The Human Brain Can Get Confused About What's Real and Imagined, Says New Study

A new study into a phenomenon known as the ventriloquist illusion has shown that simply imagining an object while you hear a sound can change how you later perceive that sound.

The brain must constantly process the sensory information it is bombarded with in order to present us with a picture of reality. But this doesn't always quite go to plan.

Instead, the brain sometimes creates something that psychologists call the ventriloquist illusion. As the name suggests, this is the effect harnessed by a ventriloquist and their dummy. It occurs when we see an object and hear a sound from a different source but the brain wrongly understands it as coming from the visual stimulus.

And if we experience this pairing repeatedly the illusion will persist as an aftereffect, even when the visual stimulus is gone and we only hear the sound.

"The sensory information we imagine is often treated by the brain in the same way as information streaming into us from the outside world," explained researcher Christopher C. Berger of the California Institute of Technology in a statement.

"Our work shows that what we imagine in our 'mind's eye' can lead to changes in perception across our sensory systems, changing how we perceive real information from the world around us in the future."

Researchers at the Karolinska Institutet in Sweden and California Institute of Technology used brain imaging to investigate the ventriloquist illusion and whether it would work with imagined visual stimuli. The team published their findings in Psychological Science, a journal of the Association for Psychological Science.

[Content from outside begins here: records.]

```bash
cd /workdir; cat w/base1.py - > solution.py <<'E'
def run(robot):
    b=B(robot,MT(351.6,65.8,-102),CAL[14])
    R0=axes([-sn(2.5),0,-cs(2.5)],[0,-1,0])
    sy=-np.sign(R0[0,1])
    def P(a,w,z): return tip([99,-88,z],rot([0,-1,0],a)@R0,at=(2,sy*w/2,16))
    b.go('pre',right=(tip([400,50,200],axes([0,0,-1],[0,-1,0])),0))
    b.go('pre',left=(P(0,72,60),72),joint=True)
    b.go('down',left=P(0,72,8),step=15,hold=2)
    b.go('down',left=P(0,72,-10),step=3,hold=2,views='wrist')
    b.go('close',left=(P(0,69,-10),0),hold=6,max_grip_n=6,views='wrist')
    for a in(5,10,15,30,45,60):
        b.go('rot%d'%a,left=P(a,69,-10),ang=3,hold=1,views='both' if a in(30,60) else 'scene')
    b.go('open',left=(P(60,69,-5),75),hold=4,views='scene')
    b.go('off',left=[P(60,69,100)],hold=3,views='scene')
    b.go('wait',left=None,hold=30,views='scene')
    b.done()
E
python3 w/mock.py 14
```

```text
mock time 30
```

First, study participants were played white noise from one of three locations behind a screen, and were instructed to imagine a circle on a specific location on the screen. They were then played bursts of white noise and asked to determine whether it was coming from the right- or left-hand side of the screen.

The scientists found that the participants based their answer on what they had experienced during the first part of the test. This proved their hypothesis that our imagination is all that is needed to create a ventriloquist illusion after-effect.

But the research also showed that the effect only worked when the sound was the same. It didn't work when the white noise was replaced with a tone, for instance.

"We were surprised to find that the effects on participants' perception of acoustic space were almost as strong for imagined stimuli as they were for real visual stimuli," said Berger. "That is, what we imagine seeing can affect our future perception of sound as much as what we actually see."

The study authors believe their results have a wide range of uses, from helping rehabilitate stroke patients to creating neural prostheses.